Why the devotion to Apple reminders? It is a great basic tool, but like many Apple main-stream productivity apps, if you want power user features, you are better off switching to a more task-appropriate 3rd party app.
Whenever force-fitting Apple standard apps to their boundry/edge conditions, IMHO, one is asking for a world of hurt and contortions for the illusory benefit of not having to use non-Apple app?
no need to implement the whole e2e todo list experience which includes collaboration and notifications
no need to host a server and raise privacy eyebrows
an existing large user base compared to cold start a new unproven todo list.
less adoption and migration cost and risk for reverting back
I think todo lists are a red ocean market extremely hard to wedge into, one has to innovate in many foundational dimensions with the constrains of not having OS level integration. I’d rather just use a mature tool like Apple Reminders. But anyway, it’s just a small personal issue, I’m not invested or creative enough to invent another todo list app.

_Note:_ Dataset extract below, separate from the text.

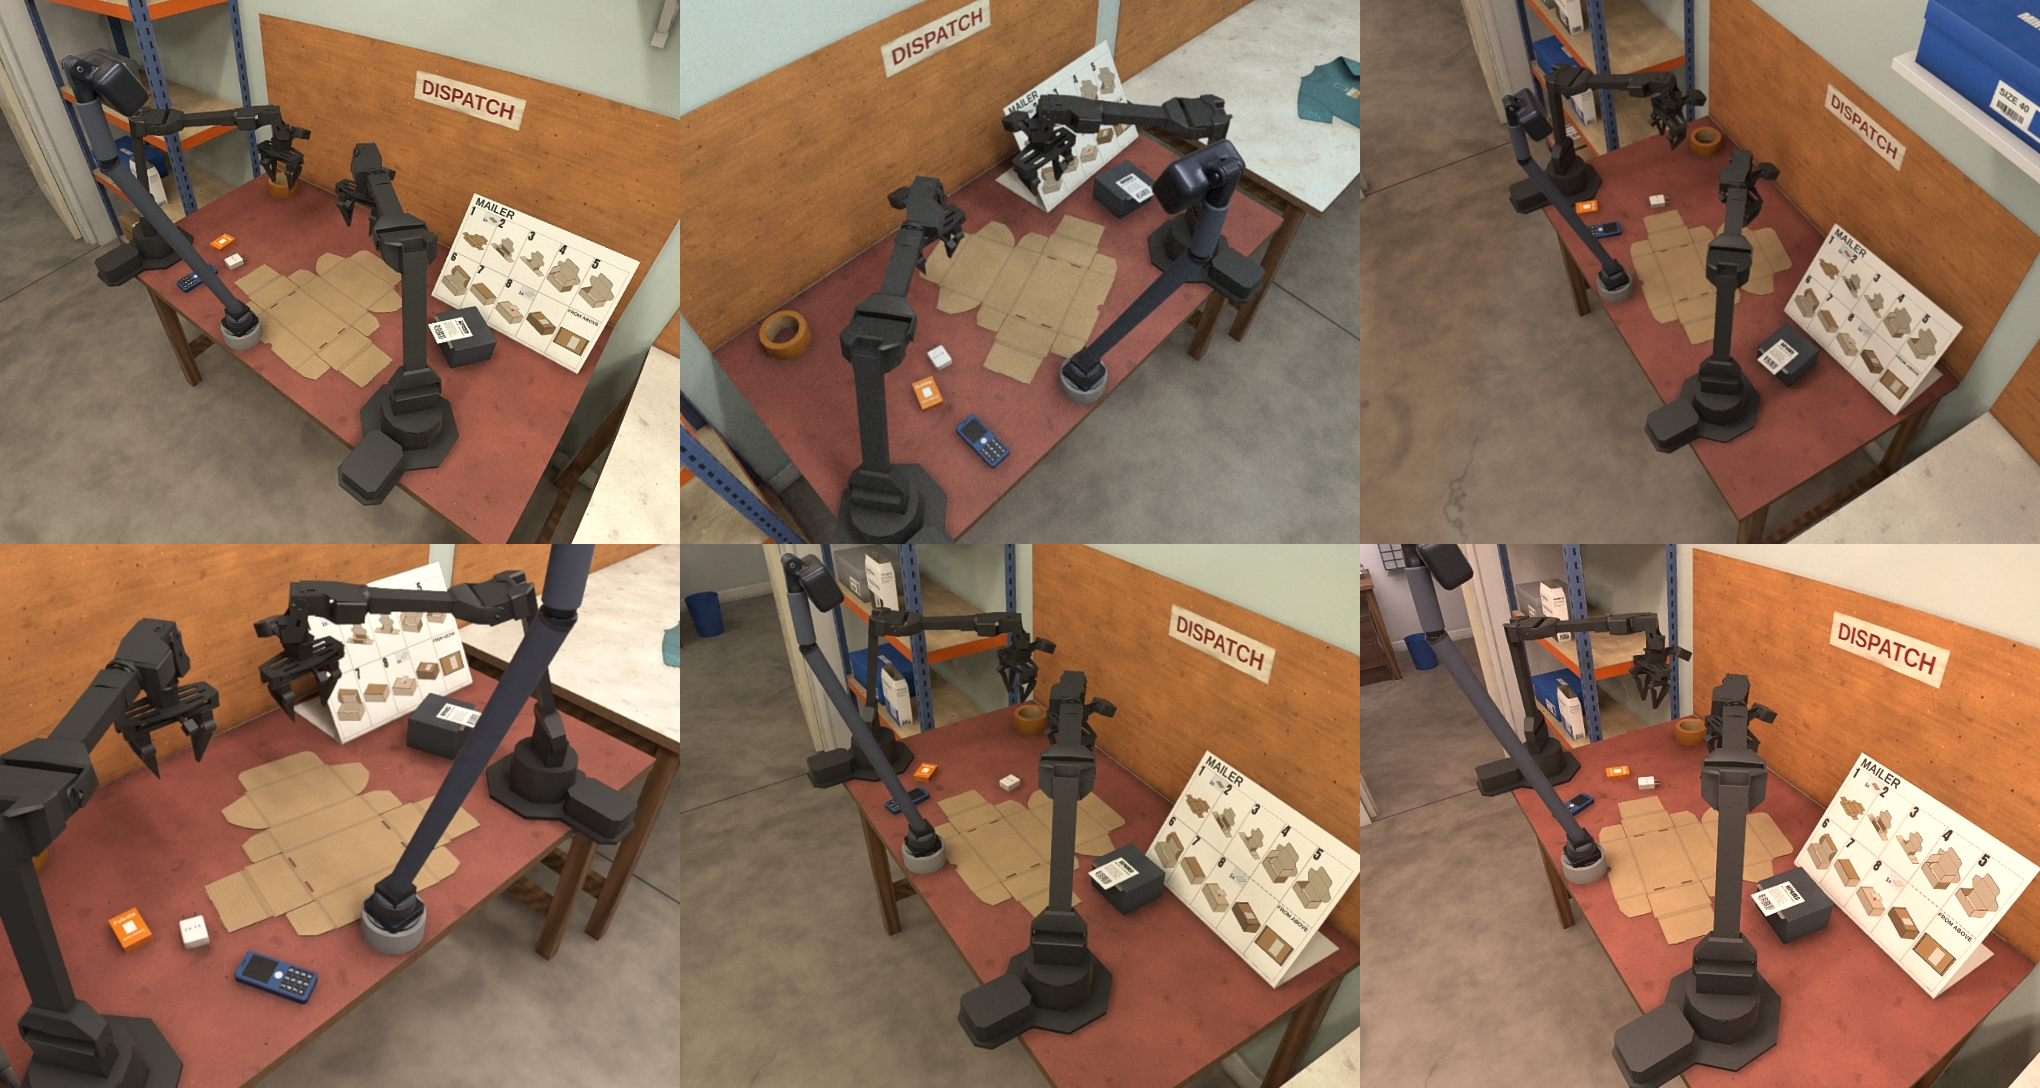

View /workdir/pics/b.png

If you want to stay within the Apple ecosystem and only need basic stats on completed tasks, you can log your completed reminders (like push-ups or other actions) directly in the Health app.
Here’s how:
Log completed tasks in the Reminders app as usual.
Use a simple Shortcut to pull your Reminders history and automatically log them in Health. You can even adapt and automate it for new completed tasks.
I’ve attached a screenshot of the workflow, feel free to tweak it to fit your needs. It’s not a perfect progress tracker, but if it helps keep you motivated, why not give it a try?
It sounds like you’ve had some success, or at least made some progress, in solving this issue through your own code, is that right? Please keep us posted.
Thanks for the kind encouragement! Yes I am quite delighted and surprised to have unlocked two additional levels after posting here and realizing it’s quite easy to pull down data from Reminders as there is an official API.
Level 2: What if we display created reminders as blue squares?
Level 4: Will people want to use this on their phones as well?
I don’t really feel strongly about it and haven’t explored this yet.
Purely vibe coded (sorry for those against it), I truly didn’t read the code, just given it general high level instructions and being the human in the loop when compiling and adjusting the UI.
Again, the intention was to scratch my own itch, but if people here are interested, I can read the code a bit closer and ship this eventually.